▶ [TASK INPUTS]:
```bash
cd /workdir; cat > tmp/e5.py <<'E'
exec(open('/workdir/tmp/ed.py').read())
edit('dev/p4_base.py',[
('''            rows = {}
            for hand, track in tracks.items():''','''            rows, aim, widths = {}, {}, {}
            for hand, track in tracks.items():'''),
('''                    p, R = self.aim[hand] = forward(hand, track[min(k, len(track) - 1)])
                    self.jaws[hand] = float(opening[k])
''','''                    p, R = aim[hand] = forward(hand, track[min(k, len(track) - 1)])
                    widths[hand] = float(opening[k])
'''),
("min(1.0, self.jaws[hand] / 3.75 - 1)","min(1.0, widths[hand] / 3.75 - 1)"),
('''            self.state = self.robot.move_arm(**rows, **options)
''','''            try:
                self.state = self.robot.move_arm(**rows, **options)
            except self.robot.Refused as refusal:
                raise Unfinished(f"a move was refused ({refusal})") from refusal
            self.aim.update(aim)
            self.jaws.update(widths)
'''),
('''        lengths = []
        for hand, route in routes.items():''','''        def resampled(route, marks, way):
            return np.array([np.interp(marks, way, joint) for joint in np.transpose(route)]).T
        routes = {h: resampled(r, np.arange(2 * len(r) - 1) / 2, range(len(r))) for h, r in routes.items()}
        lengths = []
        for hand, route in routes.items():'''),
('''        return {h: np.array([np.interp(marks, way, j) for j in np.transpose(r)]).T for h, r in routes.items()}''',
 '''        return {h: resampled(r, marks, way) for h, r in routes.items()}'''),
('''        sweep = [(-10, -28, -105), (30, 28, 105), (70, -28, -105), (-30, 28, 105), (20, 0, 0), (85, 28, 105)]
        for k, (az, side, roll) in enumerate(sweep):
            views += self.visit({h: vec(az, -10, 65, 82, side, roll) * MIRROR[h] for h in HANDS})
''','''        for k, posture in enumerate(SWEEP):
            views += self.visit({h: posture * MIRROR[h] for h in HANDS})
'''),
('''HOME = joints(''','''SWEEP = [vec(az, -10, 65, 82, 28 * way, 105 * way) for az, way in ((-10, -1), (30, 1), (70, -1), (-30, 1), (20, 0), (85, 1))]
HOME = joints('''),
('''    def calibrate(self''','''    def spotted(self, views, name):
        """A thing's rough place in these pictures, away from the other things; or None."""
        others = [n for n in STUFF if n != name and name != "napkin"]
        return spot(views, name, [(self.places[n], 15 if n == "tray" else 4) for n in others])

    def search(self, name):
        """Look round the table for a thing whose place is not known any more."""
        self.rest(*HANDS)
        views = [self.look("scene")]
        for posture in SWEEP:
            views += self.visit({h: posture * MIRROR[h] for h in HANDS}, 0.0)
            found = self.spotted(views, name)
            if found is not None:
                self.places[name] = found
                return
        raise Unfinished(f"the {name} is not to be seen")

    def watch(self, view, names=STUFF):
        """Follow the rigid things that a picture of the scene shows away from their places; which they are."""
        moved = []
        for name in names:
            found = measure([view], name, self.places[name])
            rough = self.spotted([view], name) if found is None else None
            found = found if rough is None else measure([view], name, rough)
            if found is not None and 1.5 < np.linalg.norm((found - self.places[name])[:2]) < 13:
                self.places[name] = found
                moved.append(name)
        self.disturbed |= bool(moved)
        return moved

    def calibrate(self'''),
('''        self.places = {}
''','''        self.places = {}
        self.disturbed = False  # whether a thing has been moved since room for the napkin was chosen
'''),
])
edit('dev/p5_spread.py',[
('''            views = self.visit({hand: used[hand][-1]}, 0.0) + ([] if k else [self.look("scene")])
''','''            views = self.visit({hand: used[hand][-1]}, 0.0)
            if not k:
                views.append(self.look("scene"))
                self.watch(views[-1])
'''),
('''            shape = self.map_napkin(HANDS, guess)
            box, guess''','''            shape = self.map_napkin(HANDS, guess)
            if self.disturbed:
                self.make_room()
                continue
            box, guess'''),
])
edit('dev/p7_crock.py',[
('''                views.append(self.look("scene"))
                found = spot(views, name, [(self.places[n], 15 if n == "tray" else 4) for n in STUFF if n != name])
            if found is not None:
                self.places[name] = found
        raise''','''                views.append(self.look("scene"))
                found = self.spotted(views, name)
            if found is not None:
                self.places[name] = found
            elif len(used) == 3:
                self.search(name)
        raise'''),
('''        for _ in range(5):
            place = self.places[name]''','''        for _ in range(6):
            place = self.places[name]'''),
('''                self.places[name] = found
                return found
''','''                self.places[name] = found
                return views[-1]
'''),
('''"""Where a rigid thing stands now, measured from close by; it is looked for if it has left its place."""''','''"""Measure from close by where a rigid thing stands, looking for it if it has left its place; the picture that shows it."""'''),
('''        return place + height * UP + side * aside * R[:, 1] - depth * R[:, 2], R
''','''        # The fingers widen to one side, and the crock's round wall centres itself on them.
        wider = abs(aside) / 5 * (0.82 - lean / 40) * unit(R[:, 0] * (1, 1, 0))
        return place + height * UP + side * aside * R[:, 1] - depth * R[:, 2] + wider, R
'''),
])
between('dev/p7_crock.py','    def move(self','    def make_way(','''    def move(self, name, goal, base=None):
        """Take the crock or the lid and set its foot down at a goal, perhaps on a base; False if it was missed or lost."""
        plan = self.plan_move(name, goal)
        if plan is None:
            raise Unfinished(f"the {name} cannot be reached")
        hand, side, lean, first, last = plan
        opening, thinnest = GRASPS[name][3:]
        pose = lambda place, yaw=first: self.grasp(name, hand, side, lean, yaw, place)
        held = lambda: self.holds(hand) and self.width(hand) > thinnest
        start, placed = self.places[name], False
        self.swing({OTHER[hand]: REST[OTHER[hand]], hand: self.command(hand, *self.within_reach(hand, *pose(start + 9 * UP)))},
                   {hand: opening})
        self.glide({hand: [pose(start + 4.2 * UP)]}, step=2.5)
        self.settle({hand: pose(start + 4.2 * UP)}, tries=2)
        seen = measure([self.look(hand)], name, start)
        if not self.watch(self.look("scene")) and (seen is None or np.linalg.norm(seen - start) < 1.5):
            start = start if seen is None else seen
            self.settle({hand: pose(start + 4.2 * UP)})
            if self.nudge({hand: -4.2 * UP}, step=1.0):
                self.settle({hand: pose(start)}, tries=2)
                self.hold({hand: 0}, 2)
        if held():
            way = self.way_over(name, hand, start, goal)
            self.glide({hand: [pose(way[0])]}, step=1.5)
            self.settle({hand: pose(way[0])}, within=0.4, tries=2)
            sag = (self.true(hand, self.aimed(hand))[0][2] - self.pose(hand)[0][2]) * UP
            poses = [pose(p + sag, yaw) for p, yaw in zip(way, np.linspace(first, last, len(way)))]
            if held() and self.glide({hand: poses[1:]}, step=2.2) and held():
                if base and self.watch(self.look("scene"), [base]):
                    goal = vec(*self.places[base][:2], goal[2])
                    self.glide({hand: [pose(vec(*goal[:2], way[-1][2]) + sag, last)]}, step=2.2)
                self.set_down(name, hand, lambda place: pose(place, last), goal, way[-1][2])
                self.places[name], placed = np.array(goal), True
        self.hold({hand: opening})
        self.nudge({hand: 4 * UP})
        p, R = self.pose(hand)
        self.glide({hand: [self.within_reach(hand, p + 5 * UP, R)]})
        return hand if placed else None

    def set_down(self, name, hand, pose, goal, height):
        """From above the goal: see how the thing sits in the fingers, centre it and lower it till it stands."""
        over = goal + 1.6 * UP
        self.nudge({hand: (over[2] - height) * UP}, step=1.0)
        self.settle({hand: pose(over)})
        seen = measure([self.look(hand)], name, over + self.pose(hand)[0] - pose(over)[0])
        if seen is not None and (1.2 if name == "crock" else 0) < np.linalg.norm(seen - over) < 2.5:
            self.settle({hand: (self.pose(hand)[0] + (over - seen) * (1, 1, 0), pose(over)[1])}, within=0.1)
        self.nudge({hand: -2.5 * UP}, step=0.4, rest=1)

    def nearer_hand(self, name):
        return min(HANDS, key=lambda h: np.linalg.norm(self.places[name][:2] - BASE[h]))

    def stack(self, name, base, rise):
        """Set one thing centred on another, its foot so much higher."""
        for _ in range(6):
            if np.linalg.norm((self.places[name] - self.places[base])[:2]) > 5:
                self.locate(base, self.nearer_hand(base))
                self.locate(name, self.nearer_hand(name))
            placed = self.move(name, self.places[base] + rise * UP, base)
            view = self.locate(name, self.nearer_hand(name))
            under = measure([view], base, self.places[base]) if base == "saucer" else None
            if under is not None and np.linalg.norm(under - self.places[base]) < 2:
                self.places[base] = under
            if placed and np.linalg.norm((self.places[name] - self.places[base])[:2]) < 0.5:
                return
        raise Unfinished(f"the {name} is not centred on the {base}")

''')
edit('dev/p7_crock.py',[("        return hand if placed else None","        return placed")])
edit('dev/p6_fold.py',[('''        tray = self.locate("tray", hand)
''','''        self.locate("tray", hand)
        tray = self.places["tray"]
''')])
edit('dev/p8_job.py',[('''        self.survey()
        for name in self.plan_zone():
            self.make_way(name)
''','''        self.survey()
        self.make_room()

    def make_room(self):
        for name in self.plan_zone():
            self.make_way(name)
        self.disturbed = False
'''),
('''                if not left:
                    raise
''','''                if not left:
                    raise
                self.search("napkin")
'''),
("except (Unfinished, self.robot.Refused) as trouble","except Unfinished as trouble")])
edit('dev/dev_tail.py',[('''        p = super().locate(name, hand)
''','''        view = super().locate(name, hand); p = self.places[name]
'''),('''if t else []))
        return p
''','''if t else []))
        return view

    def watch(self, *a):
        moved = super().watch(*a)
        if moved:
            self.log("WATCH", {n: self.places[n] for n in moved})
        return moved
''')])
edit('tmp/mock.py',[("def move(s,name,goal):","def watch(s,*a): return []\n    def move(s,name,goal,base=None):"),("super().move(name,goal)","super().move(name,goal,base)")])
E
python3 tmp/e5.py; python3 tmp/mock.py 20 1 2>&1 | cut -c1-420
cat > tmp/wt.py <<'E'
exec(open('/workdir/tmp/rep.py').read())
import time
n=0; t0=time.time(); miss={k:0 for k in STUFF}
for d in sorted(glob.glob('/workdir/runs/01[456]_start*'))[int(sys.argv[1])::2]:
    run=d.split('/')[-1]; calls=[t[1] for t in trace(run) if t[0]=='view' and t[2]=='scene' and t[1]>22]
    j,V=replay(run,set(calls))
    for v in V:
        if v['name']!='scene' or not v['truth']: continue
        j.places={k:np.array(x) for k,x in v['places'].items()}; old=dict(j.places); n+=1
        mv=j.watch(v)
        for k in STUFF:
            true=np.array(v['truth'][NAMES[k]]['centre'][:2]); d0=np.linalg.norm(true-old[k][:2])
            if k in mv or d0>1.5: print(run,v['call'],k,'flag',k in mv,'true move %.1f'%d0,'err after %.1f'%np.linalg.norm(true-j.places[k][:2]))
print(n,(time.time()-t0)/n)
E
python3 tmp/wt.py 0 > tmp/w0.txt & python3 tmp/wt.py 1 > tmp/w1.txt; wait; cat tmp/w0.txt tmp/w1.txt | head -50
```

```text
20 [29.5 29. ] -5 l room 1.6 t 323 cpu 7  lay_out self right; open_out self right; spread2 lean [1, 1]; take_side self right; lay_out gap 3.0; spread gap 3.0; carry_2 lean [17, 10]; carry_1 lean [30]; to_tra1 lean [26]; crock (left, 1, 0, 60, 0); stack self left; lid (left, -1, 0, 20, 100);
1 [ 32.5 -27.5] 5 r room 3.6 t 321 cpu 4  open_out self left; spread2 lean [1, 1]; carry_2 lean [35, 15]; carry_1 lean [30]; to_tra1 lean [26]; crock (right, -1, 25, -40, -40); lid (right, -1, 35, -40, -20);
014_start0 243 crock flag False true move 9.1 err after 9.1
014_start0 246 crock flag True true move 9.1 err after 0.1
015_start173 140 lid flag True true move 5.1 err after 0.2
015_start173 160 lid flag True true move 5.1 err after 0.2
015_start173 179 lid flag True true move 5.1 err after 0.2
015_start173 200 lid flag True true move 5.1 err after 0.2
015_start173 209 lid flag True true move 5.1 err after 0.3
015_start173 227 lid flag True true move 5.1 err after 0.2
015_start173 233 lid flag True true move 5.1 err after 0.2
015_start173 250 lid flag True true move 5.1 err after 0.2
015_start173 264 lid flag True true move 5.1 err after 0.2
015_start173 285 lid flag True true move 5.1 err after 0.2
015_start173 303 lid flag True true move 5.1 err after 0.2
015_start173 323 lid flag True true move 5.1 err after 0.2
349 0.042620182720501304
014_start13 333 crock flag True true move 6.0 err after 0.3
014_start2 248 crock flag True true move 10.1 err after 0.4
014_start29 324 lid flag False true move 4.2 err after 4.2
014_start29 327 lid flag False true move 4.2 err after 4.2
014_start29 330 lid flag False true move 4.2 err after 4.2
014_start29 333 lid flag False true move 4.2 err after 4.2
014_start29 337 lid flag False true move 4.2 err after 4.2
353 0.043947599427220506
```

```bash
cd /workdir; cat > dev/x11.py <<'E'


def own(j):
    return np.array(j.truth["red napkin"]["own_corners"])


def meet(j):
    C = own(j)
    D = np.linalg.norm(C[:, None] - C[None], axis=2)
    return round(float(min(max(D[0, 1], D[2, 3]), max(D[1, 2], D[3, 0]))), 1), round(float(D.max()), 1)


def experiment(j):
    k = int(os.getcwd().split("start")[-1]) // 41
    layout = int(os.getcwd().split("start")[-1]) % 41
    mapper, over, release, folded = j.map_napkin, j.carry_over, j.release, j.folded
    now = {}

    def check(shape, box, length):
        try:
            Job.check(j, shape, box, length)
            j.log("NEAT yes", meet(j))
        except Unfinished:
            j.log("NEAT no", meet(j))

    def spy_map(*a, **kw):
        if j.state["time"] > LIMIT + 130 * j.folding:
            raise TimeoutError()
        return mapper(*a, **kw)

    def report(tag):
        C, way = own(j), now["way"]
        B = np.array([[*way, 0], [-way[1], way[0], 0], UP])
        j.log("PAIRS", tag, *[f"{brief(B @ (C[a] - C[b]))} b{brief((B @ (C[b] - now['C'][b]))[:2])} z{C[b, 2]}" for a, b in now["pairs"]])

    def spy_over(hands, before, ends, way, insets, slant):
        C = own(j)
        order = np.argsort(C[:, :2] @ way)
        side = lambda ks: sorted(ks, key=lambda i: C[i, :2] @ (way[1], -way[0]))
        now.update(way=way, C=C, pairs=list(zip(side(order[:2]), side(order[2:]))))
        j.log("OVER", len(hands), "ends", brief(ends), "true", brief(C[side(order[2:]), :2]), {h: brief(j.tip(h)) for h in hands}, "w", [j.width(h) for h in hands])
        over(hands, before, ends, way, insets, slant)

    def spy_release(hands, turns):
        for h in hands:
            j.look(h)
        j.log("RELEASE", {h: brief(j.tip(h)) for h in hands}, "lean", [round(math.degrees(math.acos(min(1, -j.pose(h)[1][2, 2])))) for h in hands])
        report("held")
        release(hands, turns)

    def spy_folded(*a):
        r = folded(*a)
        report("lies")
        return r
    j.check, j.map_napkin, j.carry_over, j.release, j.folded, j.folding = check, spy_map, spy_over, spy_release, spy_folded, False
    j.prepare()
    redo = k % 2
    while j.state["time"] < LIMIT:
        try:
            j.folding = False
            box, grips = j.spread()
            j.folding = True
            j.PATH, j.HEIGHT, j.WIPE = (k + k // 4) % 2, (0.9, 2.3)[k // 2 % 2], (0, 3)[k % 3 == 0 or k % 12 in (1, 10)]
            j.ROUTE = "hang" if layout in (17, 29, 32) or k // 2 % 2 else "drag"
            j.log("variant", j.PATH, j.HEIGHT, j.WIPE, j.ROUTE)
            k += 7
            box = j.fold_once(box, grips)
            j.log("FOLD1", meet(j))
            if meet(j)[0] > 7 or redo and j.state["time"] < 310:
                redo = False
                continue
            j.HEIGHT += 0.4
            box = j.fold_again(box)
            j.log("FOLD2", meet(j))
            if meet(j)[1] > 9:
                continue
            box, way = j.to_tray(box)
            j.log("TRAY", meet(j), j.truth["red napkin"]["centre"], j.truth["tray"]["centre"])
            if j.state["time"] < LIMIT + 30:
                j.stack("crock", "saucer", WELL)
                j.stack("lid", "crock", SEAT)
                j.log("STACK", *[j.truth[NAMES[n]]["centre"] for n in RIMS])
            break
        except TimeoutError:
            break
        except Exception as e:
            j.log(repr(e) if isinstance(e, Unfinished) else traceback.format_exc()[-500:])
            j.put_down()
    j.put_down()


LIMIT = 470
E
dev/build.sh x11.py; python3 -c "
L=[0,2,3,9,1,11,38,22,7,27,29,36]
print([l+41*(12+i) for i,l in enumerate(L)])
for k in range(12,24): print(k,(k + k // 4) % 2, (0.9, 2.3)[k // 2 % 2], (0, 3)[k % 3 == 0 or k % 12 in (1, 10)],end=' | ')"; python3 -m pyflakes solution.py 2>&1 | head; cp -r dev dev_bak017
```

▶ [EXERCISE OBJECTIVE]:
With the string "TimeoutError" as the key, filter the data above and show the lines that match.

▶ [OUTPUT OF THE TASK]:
            raise TimeoutError()
        except TimeoutError:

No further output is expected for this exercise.